$\text{O}^2$PF: Oversampling via Optimum-Path Forest for Breast Cancer Detection
This work addresses imbalanced data in medical diagnosis, specifically for breast cancer detection, but appears incremental as it builds on existing oversampling techniques.
The paper tackles the problem of imbalanced medical datasets in breast cancer detection by proposing O2PF, an oversampling method based on the Optimum-Path Forest Algorithm, which achieved robust performance compared to three established methods across six datasets.

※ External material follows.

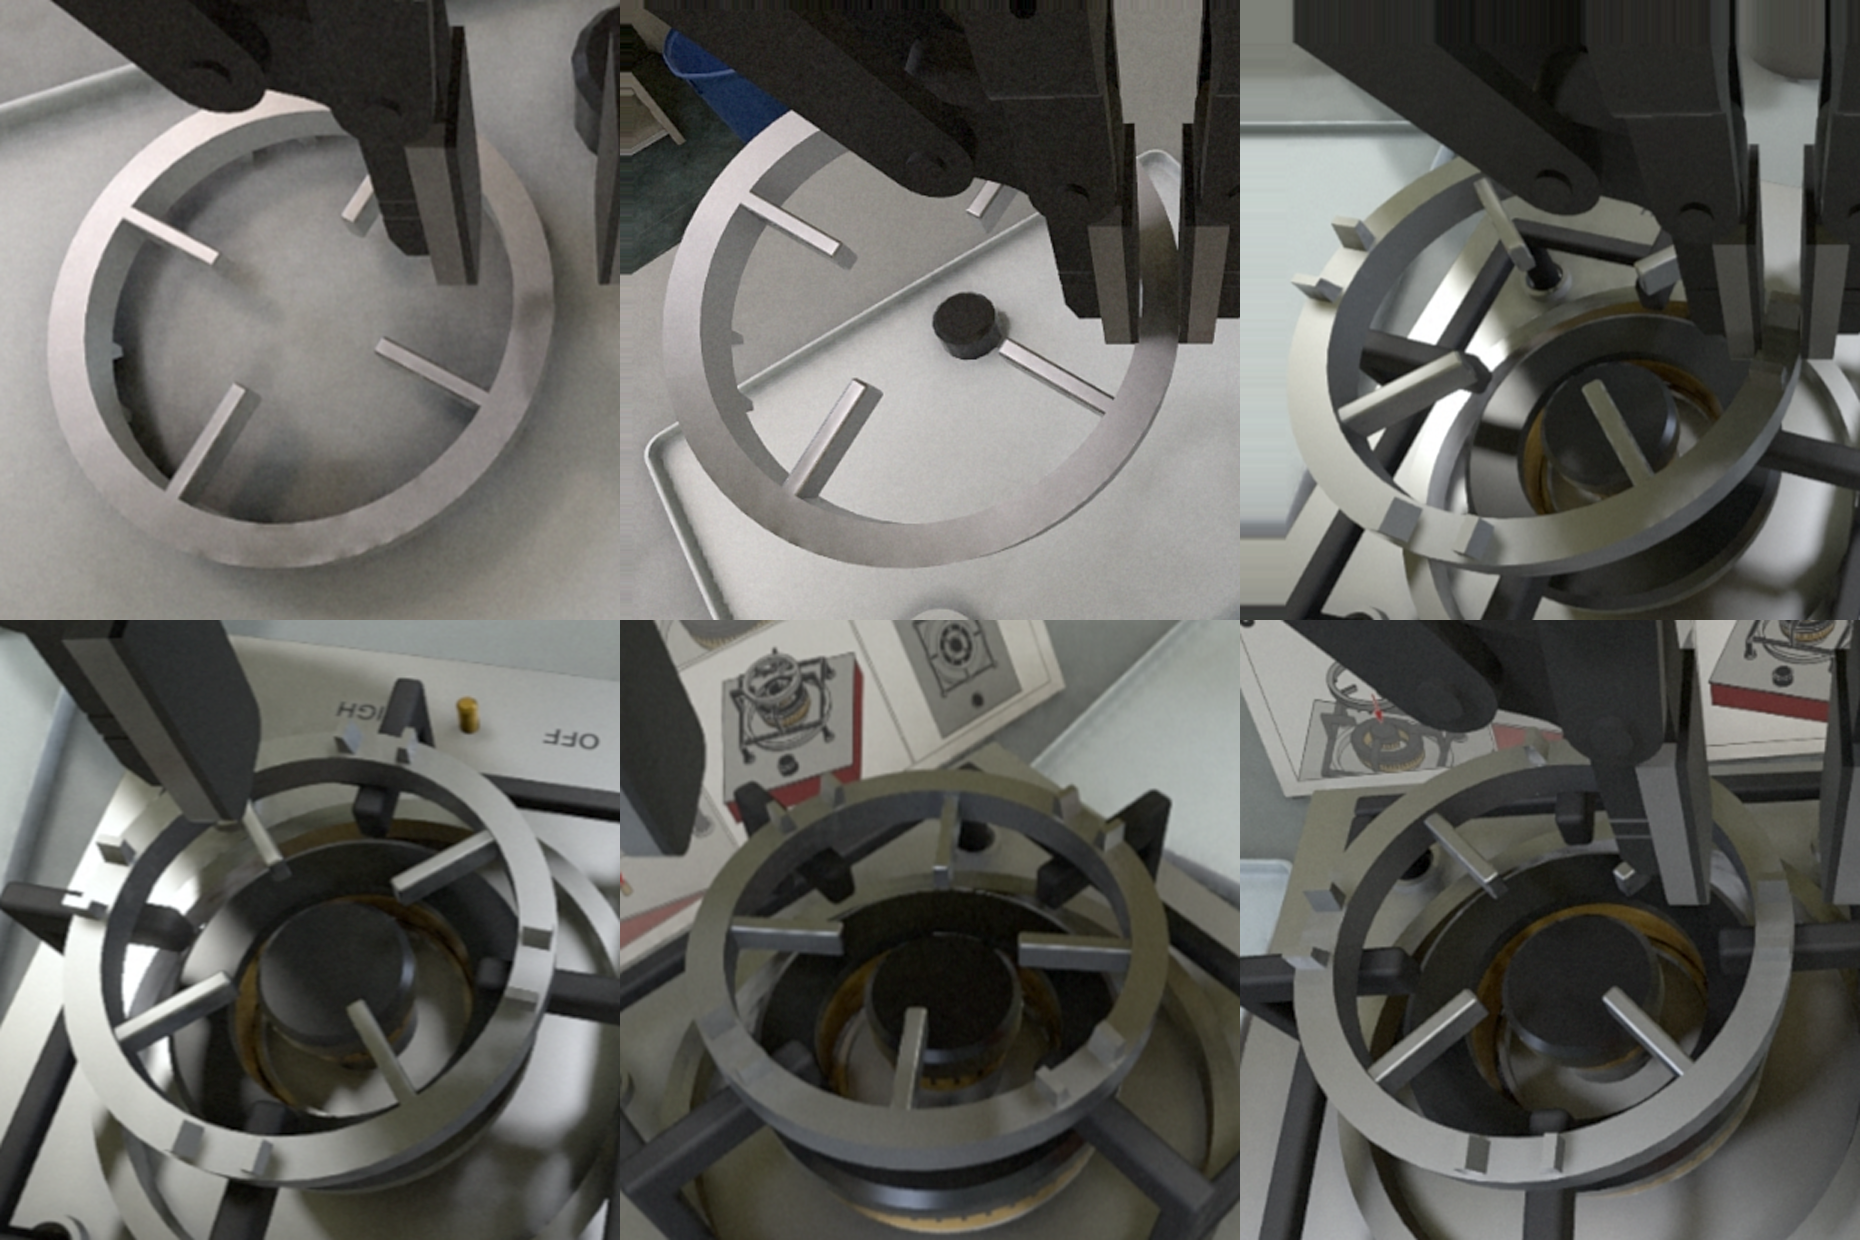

Breast cancer is among the most deadly diseases, distressing mostly women worldwide. Although traditional methods for detection have presented themselves as valid for the task, they still commonly present low accuracies and demand considerable time and effort from professionals. Therefore, a computer-aided diagnosis (CAD) system capable of providing early detection becomes hugely desirable. In the last decade, machine learning-based techniques have been of paramount importance in this context, since they are capable of extracting essential information from data and reasoning about it. However, such approaches still suffer from imbalanced data, specifically on medical issues, where the number of healthy people samples is, in general, considerably higher than the number of patients. Therefore this paper proposes the $\text{O}^2$PF, a data oversampling method based on the unsupervised Optimum-Path Forest Algorithm. Experiments conducted over the full oversampling scenario state the robustness of the model, which is compared against three well-established oversampling methods considering three breast cancer and three general-purpose tasks for medical issues datasets.